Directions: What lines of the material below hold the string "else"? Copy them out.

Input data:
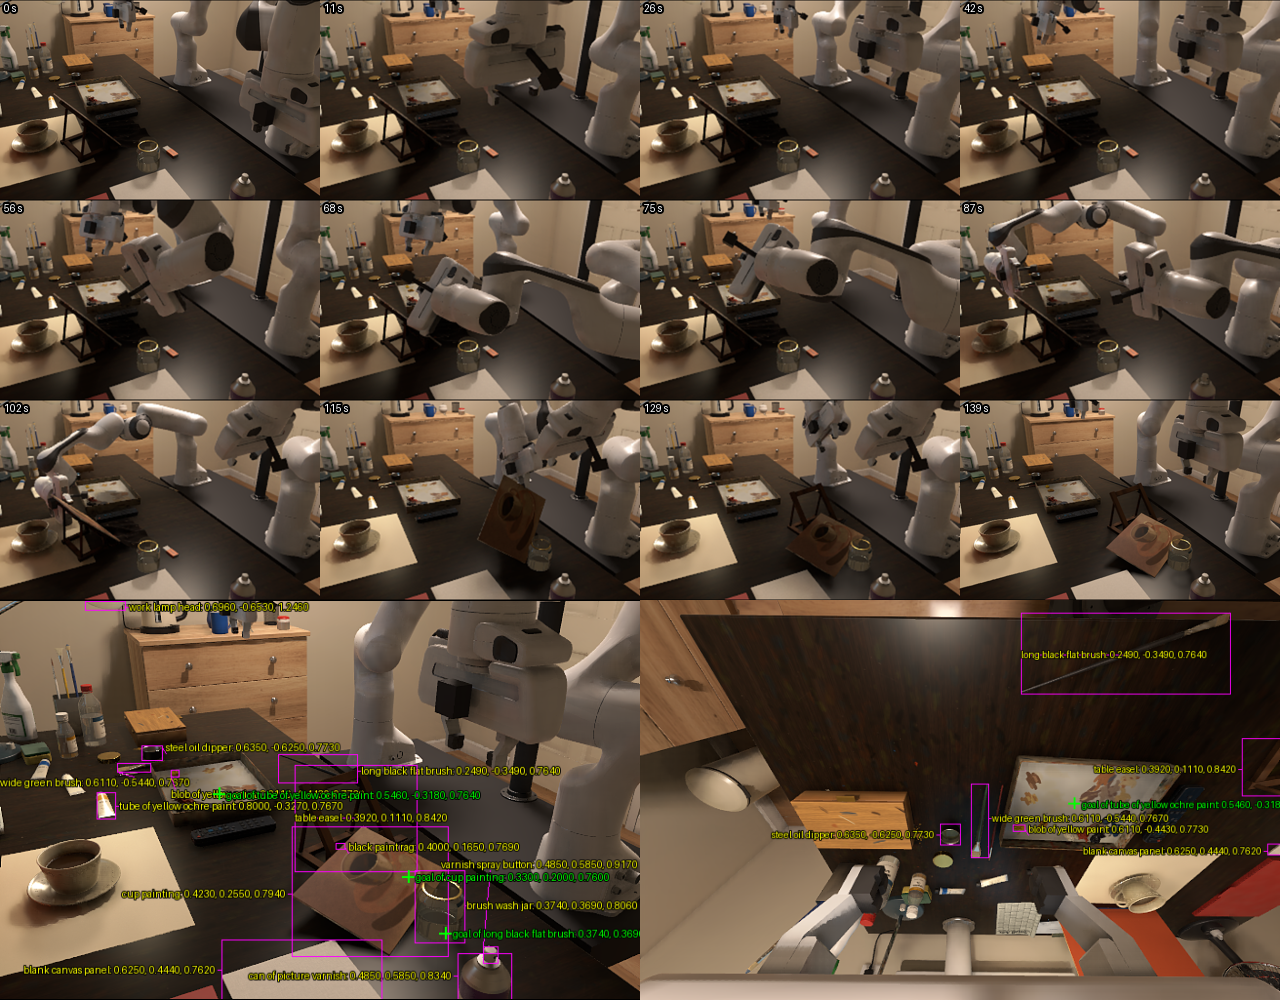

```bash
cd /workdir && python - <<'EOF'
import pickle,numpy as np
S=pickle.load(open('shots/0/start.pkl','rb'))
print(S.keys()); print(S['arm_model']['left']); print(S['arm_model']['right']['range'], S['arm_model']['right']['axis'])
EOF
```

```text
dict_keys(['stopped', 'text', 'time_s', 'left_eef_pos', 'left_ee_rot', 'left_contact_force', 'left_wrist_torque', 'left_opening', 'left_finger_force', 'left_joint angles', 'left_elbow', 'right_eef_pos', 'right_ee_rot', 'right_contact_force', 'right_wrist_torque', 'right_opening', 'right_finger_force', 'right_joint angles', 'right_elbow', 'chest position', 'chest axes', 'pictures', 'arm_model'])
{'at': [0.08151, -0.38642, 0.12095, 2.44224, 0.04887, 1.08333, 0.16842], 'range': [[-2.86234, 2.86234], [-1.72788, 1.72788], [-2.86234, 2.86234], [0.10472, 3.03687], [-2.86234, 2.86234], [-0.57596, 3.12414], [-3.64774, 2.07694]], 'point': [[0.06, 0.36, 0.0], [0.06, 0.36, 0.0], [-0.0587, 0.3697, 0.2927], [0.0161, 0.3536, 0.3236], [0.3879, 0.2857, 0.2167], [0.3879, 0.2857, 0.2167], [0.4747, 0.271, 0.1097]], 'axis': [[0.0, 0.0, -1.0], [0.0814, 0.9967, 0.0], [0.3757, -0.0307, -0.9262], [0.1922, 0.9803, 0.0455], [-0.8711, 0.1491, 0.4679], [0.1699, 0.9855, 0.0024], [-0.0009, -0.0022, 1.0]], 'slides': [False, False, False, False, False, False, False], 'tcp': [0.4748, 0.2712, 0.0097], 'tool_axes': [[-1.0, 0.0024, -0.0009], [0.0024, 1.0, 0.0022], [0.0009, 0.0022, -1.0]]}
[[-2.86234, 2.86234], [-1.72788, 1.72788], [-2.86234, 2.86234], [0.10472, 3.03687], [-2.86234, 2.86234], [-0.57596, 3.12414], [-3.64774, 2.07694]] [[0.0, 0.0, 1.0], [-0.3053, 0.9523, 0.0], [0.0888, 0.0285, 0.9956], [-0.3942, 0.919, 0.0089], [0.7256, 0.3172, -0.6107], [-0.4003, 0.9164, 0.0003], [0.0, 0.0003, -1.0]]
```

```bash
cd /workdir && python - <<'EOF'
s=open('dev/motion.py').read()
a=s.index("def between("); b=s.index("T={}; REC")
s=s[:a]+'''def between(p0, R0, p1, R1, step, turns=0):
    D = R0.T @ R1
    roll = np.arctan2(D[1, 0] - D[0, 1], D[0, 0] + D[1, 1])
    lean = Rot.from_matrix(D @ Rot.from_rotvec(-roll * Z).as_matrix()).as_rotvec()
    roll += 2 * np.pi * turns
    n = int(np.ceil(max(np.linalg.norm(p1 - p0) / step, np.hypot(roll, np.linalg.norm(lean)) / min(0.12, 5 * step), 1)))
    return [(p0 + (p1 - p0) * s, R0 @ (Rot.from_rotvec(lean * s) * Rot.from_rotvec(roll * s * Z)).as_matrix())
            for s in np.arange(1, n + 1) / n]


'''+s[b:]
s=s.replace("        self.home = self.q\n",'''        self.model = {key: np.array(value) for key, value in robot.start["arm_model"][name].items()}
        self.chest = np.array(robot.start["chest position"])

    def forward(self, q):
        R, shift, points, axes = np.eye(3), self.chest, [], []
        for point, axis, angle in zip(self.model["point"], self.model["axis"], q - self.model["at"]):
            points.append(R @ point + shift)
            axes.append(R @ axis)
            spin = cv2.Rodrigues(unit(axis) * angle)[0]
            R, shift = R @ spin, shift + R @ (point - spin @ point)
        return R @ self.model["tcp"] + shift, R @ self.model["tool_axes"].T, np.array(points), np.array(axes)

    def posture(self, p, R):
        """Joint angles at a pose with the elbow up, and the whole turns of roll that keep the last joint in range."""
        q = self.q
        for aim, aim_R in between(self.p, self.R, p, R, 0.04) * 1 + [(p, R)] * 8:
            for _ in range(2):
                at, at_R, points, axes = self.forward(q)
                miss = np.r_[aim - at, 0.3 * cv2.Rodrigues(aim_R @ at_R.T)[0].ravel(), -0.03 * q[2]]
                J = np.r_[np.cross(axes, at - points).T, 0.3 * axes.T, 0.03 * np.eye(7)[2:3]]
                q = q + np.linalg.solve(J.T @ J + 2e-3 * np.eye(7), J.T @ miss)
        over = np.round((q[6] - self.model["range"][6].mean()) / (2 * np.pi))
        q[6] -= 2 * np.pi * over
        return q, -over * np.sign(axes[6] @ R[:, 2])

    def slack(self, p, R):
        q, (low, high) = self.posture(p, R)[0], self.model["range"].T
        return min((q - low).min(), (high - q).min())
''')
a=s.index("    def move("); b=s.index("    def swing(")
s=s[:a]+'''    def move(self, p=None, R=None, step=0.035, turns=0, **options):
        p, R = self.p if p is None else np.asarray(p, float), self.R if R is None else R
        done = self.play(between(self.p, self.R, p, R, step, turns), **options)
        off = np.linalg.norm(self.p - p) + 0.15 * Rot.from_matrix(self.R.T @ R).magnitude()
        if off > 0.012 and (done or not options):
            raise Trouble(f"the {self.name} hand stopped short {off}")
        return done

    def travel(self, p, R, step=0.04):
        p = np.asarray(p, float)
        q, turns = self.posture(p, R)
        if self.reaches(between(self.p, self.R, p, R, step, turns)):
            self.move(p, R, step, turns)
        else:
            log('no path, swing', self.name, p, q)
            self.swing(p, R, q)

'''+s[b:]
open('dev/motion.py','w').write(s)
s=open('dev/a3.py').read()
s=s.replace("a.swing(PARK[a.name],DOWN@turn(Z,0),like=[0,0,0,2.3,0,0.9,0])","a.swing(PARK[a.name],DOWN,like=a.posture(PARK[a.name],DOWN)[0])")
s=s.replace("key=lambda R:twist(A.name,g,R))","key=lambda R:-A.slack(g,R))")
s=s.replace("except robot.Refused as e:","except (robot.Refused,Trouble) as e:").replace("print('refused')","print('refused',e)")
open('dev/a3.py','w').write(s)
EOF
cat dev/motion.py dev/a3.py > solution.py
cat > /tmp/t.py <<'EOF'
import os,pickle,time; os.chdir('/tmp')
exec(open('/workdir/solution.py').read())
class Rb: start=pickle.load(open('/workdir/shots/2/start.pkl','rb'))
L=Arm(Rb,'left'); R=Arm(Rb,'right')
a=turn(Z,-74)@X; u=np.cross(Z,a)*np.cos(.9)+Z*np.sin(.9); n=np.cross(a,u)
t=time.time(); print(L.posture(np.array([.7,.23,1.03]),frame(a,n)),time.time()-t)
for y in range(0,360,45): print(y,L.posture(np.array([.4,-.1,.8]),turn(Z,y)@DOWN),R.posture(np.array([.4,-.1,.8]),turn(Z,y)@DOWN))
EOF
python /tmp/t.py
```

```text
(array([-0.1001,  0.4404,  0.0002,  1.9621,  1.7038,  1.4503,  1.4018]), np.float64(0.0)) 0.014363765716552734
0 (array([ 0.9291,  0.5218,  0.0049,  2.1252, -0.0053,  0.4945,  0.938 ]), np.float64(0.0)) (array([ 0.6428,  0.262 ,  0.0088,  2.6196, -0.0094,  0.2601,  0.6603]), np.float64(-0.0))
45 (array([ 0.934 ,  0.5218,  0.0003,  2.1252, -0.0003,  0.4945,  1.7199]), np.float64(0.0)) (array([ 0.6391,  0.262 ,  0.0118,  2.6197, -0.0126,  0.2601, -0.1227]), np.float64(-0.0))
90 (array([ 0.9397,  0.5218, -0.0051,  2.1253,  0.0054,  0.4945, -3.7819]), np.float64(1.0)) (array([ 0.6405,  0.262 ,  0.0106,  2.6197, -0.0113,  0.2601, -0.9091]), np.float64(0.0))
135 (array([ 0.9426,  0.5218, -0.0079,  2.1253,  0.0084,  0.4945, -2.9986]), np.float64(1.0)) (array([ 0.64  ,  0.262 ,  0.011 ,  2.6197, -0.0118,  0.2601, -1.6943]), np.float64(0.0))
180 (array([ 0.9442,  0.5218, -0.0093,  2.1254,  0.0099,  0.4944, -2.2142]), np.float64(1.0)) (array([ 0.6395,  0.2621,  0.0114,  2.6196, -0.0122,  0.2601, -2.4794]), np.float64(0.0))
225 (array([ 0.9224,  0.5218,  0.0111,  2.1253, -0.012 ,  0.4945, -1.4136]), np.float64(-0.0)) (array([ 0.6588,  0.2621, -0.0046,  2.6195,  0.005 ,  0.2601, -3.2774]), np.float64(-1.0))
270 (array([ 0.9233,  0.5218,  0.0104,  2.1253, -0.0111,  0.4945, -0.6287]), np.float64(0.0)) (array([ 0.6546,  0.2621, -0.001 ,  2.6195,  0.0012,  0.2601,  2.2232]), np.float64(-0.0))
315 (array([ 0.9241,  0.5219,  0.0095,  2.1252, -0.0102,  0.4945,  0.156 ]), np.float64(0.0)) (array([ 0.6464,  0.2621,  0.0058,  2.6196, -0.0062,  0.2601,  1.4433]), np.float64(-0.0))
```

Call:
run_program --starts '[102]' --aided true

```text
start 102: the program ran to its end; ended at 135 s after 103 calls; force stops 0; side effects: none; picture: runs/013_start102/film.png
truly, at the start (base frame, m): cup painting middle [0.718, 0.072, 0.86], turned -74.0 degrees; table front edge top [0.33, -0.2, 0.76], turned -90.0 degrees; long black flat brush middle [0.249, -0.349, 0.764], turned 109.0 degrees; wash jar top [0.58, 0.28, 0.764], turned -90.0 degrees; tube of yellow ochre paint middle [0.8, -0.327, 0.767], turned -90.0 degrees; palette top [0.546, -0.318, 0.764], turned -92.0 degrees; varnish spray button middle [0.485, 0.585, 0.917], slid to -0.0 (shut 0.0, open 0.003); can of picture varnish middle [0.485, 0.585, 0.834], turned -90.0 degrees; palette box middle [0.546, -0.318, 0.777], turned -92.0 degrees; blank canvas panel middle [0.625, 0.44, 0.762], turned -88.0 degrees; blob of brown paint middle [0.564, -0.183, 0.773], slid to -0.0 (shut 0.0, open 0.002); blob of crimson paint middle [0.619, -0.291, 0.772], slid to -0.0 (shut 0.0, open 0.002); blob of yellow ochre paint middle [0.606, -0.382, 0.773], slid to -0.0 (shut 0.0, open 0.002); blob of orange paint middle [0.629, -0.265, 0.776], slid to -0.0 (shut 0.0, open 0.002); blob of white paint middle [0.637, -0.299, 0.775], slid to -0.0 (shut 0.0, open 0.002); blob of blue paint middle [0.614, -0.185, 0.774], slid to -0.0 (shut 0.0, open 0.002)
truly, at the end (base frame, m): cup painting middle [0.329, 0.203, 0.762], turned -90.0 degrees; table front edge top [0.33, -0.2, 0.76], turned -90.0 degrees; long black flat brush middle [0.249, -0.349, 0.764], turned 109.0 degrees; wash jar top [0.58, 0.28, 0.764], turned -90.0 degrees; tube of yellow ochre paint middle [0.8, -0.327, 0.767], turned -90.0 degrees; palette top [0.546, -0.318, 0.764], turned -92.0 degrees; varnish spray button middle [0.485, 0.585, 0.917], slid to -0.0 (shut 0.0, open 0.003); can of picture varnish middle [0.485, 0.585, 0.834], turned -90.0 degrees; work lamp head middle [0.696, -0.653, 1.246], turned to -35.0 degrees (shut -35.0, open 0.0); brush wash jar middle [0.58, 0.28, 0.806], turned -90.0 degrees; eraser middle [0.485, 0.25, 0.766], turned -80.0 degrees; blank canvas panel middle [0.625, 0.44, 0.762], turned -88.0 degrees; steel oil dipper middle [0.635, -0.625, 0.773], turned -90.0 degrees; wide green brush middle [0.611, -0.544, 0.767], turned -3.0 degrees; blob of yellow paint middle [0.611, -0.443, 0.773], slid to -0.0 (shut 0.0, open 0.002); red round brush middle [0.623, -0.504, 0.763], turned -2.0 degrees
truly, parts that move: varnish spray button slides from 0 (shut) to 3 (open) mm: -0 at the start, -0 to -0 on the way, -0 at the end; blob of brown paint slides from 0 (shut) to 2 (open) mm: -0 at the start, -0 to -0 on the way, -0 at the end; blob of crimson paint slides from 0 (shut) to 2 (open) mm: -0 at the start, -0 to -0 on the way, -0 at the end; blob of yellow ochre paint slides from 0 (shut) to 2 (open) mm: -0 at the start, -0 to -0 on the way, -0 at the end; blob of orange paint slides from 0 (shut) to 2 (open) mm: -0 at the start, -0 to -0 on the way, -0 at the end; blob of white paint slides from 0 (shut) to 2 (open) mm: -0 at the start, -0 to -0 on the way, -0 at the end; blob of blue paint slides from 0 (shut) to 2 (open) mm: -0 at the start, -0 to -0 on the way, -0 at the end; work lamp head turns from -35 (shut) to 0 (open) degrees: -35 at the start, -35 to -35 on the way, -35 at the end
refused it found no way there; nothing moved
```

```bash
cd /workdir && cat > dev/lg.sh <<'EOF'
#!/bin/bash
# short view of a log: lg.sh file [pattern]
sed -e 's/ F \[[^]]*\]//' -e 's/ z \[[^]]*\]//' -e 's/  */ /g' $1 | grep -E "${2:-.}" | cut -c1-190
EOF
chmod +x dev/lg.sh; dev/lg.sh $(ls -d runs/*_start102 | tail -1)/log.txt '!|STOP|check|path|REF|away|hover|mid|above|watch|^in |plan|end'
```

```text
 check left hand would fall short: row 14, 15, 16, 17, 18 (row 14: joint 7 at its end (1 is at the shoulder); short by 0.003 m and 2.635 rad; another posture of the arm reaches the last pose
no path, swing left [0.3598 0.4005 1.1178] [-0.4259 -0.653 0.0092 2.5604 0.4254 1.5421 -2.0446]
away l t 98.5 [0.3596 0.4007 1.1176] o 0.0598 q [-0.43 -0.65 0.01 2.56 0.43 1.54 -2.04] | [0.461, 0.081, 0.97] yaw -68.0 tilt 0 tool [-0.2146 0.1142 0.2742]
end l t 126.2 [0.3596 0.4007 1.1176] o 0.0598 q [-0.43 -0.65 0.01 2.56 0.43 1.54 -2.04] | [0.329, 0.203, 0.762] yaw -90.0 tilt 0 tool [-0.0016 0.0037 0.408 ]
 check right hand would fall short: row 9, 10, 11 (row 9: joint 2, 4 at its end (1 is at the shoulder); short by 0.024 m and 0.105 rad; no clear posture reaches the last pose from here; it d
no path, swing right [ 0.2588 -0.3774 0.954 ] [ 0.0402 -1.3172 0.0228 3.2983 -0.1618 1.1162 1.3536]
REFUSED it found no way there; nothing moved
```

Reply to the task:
        p, R = self.p if p is None else np.asarray(p, float), self.R if R is None else R
        else:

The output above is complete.